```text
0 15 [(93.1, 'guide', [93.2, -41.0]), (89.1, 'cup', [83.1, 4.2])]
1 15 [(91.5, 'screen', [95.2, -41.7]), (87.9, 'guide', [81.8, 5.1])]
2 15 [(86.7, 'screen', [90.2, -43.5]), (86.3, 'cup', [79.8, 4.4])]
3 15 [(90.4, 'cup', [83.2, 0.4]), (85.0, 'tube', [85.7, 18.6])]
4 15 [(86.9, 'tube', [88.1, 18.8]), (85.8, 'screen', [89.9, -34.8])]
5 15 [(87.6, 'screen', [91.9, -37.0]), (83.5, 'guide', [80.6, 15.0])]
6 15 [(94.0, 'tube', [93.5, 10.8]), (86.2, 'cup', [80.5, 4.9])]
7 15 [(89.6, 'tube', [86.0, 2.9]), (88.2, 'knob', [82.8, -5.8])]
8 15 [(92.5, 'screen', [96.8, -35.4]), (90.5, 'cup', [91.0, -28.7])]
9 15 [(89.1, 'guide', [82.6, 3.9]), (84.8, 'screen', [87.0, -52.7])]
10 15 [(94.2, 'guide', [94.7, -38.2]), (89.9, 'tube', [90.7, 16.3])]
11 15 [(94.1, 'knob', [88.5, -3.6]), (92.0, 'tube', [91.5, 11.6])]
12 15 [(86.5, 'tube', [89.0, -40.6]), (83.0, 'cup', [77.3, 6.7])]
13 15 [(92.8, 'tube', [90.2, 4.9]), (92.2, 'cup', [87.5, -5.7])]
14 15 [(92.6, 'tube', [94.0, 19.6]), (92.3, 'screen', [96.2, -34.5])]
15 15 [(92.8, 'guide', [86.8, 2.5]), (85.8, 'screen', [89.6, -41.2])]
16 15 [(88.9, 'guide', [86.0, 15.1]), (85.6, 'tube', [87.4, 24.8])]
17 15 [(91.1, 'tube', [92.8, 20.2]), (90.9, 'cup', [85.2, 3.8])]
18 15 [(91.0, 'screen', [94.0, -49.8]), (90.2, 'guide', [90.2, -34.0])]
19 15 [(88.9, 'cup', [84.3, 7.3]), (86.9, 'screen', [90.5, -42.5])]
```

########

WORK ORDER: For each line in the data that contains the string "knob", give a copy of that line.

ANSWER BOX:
7 15 [(89.6, 'tube', [86.0, 2.9]), (88.2, 'knob', [82.8, -5.8])]
11 15 [(94.1, 'knob', [88.5, -3.6]), (92.0, 'tube', [91.5, 11.6])]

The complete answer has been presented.